El arte de "comer hasta arruinarse"
Cuando los occidentales imaginamos la gastronomía japonesa, solemos pensar en el silencio reverencial de un maestro preparando sushi en un restaurante minimalista de Tokio. Sin embargo, si viajas 500 kilómetros al sur, hacia la vibrante ciudad de Osaka, descubrirás que los japoneses tienen un concepto radicalmente distinto para la comida: el Kuidaore.
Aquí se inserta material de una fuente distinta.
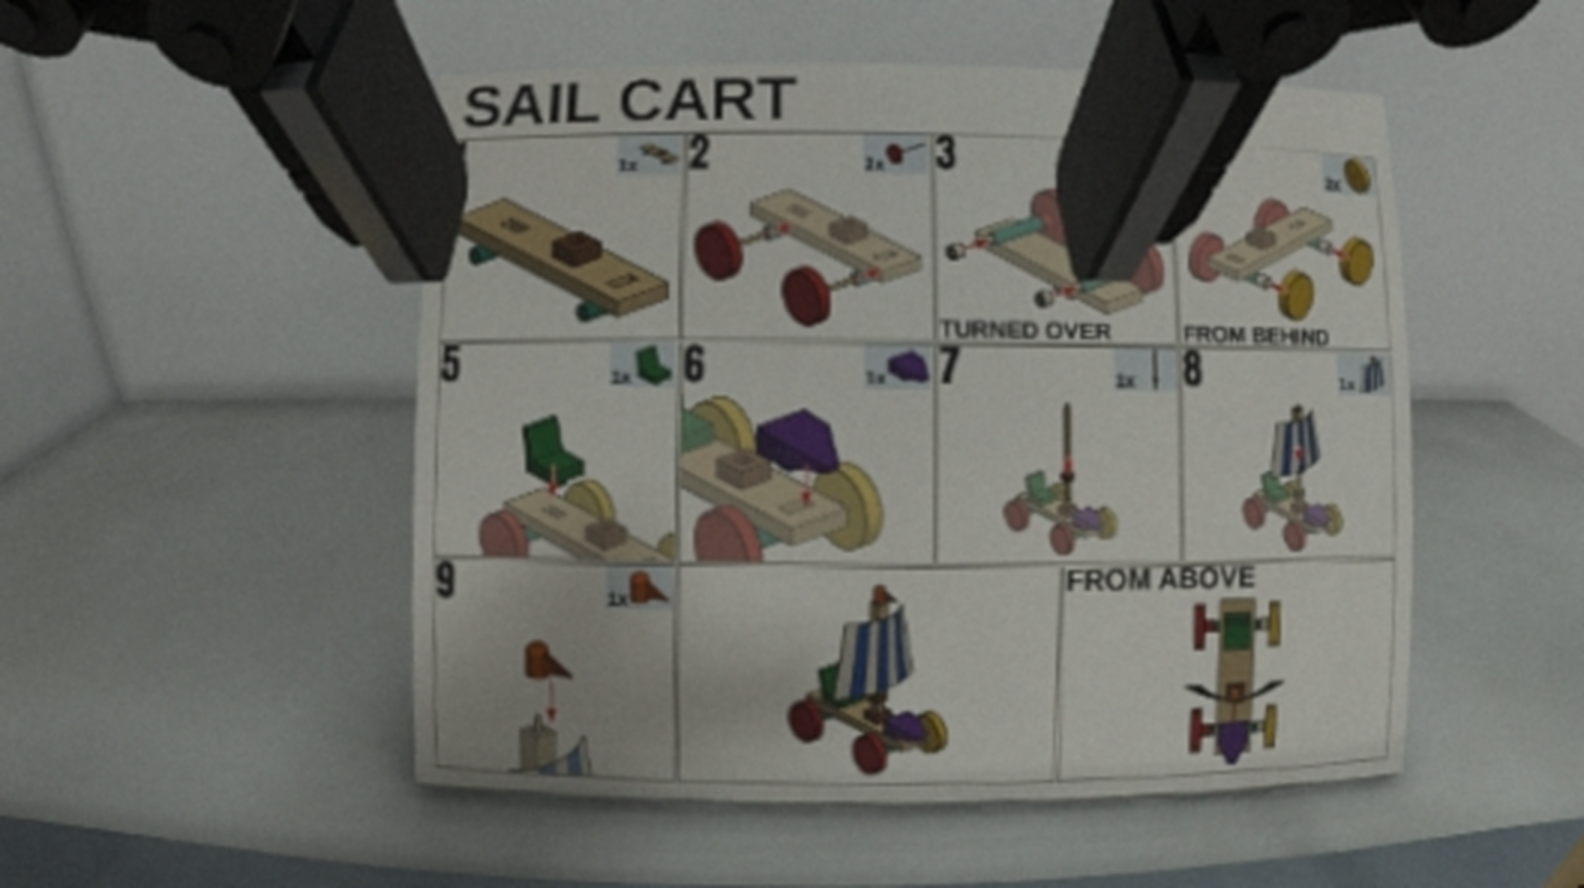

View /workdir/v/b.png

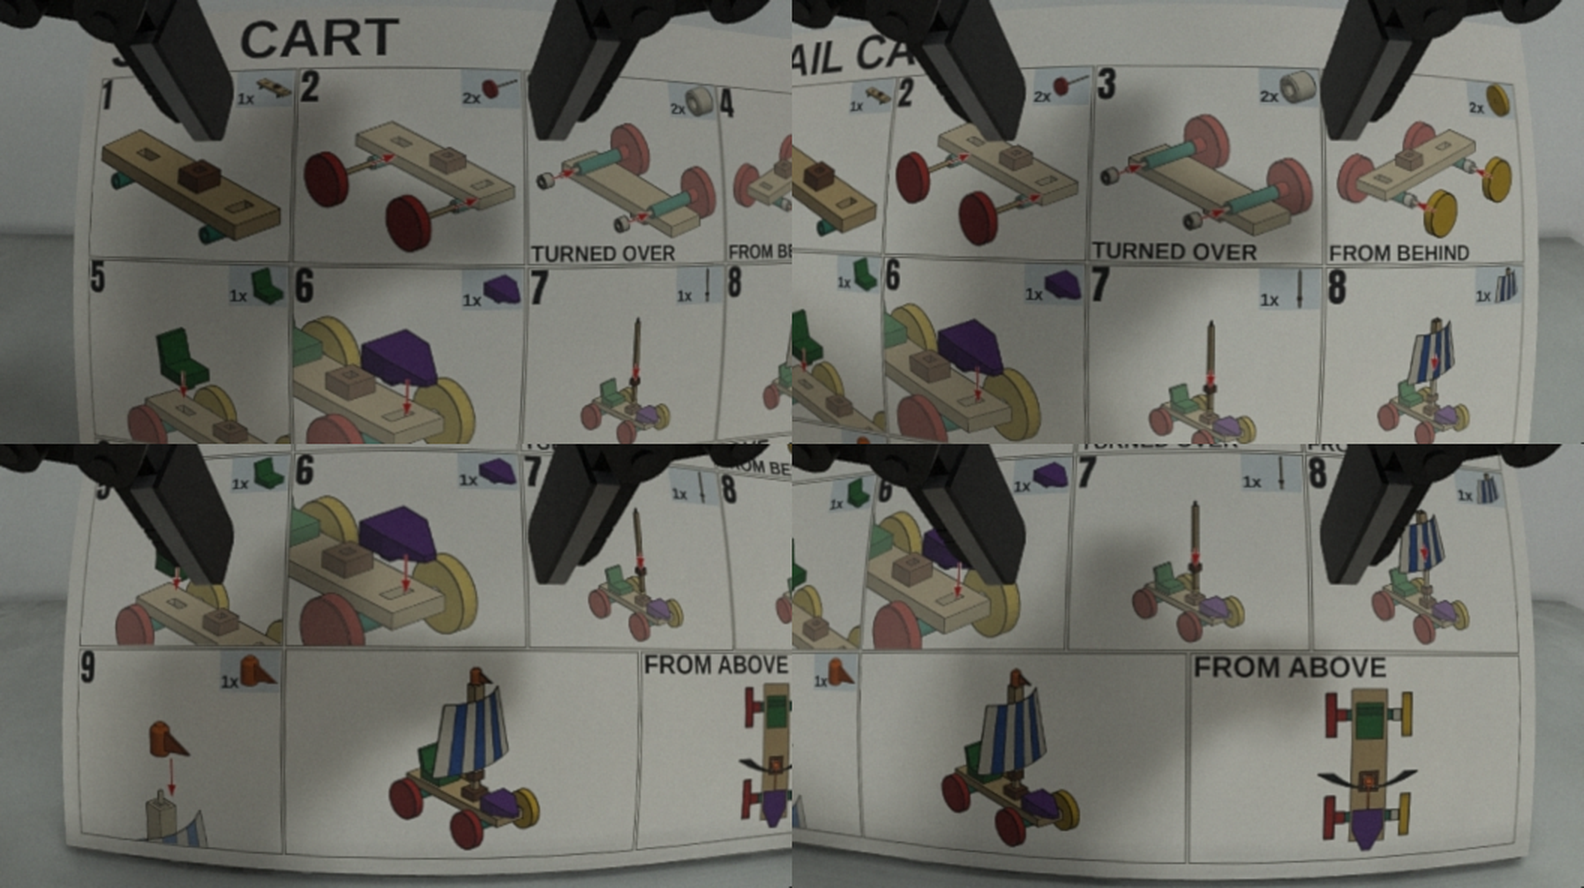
Esta palabra, que literalmente se traduce como "comer hasta caer en la ruina financiera", es la filosofía de vida de Osaka. Aquí, la mejor comida no requiere reservas con meses de anticipación ni códigos de vestimenta. La encuentras caminando a lo largo del canal de Dotonbori, guiándote únicamente por el humo, el bullicio y el aroma a salsa agridulce que inunda la calle.
"Kioto es para los amantes de la historia, Tokio es para los amantes del futuro, pero Osaka... Osaka es exclusivamente para los amantes de la vida y la buena comida."Anthony Bourdain, durante su visita al canal de Dotonbori.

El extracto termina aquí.